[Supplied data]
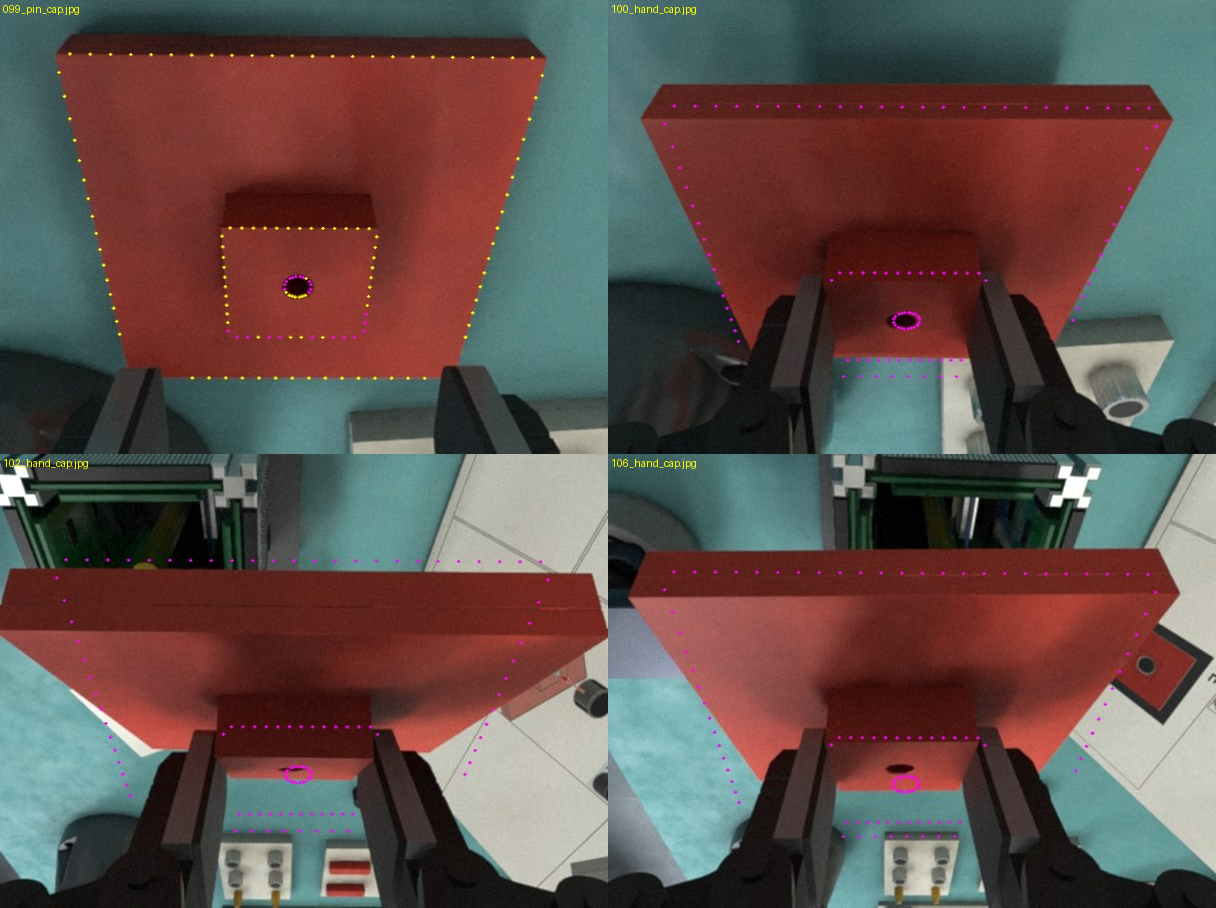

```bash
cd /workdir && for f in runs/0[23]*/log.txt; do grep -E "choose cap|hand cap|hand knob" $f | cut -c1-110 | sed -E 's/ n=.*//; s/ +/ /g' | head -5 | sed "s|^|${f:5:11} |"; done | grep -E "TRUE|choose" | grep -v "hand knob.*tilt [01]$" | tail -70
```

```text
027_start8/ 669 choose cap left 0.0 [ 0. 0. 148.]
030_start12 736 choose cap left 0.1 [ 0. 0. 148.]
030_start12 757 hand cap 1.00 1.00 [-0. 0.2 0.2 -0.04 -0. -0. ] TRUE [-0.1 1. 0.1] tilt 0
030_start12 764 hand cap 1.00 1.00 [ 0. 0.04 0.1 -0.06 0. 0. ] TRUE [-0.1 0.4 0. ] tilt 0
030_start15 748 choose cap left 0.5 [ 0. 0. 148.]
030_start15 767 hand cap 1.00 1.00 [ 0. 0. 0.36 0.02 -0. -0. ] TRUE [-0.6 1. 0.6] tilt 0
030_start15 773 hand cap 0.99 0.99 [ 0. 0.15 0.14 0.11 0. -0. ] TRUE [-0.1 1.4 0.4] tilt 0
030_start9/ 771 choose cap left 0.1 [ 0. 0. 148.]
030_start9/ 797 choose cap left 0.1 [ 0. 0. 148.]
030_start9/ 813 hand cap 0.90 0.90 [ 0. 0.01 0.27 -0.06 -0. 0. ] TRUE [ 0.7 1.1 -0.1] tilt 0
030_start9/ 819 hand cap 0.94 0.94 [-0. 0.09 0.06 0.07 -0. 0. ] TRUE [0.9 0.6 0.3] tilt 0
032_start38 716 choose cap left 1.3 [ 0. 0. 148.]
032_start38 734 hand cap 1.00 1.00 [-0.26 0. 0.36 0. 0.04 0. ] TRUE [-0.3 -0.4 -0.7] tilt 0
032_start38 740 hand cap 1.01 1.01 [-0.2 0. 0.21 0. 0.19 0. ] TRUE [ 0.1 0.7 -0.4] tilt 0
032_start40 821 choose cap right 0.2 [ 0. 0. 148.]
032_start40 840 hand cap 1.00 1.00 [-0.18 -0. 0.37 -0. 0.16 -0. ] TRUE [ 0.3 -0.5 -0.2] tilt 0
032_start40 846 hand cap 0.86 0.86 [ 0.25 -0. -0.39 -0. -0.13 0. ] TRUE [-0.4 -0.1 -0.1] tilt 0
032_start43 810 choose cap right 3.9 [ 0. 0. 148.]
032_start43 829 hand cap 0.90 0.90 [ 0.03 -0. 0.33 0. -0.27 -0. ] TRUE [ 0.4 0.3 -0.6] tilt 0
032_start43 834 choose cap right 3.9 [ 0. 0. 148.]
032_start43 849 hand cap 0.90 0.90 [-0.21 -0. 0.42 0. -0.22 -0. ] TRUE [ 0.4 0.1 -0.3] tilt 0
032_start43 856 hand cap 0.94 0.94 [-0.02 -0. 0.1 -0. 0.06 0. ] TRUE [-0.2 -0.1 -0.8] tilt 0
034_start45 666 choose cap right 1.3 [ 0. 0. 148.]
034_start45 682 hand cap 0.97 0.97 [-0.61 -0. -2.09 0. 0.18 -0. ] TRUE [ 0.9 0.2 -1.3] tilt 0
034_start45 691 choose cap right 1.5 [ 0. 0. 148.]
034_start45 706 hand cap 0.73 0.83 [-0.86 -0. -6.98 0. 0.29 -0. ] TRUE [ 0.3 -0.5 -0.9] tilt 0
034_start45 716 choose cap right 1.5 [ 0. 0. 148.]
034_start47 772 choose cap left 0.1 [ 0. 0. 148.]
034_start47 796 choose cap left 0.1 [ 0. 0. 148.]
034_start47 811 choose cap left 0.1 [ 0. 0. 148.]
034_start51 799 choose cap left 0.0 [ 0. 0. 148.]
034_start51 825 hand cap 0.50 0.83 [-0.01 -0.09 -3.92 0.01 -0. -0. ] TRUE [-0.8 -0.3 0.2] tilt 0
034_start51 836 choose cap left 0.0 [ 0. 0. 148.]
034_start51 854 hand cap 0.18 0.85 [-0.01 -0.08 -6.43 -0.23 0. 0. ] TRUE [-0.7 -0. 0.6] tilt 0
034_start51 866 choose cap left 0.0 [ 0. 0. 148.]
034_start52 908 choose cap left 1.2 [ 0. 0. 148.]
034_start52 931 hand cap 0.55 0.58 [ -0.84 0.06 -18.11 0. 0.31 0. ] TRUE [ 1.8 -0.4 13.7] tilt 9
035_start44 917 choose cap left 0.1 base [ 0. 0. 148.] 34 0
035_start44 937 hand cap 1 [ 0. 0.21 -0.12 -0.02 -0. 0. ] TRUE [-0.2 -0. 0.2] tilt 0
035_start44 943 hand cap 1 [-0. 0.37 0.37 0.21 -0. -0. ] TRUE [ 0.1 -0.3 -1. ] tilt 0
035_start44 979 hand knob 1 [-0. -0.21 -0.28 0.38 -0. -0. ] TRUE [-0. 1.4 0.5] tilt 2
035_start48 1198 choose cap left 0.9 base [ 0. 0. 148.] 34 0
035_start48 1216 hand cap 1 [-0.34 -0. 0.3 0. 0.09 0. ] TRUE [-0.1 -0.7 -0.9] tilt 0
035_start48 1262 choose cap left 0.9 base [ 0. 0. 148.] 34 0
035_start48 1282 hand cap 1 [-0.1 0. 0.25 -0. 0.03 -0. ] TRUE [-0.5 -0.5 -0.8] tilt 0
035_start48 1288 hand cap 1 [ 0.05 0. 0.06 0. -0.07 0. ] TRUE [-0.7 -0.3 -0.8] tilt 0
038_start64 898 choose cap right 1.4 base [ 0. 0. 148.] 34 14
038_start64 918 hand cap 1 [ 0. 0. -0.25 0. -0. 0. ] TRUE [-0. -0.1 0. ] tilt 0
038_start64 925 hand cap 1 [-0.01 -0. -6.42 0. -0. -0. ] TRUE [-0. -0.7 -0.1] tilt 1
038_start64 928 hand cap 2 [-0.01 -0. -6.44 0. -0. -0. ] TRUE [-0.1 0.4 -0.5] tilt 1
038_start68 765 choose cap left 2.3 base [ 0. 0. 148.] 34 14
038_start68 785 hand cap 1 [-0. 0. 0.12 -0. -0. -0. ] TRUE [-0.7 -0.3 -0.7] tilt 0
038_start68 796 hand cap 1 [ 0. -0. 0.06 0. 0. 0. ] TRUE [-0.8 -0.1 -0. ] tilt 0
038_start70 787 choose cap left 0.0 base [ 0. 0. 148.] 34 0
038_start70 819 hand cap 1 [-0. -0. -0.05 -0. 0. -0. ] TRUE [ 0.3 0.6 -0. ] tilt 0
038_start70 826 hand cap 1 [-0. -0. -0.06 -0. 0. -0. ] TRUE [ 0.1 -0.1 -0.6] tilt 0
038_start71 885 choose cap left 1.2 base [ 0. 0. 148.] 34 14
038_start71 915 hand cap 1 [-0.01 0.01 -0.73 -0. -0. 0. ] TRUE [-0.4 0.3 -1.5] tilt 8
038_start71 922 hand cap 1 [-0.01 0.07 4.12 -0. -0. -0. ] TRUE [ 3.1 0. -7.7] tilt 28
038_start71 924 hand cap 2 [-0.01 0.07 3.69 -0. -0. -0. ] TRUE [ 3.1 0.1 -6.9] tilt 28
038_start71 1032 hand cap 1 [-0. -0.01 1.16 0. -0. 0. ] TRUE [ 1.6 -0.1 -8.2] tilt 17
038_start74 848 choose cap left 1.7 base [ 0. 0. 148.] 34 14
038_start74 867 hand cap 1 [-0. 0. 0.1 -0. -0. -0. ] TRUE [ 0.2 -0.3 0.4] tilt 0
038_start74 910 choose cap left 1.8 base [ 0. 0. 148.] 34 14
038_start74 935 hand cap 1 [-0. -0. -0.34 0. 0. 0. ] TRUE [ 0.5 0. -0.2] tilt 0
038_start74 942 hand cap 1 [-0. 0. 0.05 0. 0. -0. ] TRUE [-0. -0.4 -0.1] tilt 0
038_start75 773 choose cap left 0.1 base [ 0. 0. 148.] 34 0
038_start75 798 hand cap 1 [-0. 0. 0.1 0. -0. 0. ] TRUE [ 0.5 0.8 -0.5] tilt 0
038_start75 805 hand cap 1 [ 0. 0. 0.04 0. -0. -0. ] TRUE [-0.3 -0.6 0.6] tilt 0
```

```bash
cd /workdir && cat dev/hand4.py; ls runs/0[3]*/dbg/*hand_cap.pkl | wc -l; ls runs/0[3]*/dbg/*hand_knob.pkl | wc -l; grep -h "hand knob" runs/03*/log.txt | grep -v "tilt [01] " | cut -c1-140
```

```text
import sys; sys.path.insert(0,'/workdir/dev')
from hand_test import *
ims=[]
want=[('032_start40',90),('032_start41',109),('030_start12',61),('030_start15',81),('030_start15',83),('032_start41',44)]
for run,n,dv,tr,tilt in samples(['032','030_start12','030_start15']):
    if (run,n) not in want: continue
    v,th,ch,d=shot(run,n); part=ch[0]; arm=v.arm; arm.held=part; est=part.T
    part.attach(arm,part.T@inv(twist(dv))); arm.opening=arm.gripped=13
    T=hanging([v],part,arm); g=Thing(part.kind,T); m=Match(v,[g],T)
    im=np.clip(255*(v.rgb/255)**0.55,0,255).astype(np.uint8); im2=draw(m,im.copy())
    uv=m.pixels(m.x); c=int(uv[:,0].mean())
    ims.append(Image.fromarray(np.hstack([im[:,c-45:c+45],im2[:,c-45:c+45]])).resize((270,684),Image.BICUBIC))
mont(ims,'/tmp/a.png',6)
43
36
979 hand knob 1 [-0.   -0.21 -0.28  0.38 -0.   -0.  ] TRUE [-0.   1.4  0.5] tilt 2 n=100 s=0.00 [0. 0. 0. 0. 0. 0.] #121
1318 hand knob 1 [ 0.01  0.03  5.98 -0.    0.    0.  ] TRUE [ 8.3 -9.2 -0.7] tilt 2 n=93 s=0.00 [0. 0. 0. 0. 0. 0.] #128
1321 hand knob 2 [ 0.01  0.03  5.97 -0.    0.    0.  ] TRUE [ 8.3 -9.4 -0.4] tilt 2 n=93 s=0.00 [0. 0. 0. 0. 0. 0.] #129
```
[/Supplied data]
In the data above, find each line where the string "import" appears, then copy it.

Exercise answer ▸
import sys; sys.path.insert(0,'/workdir/dev')
from hand_test import *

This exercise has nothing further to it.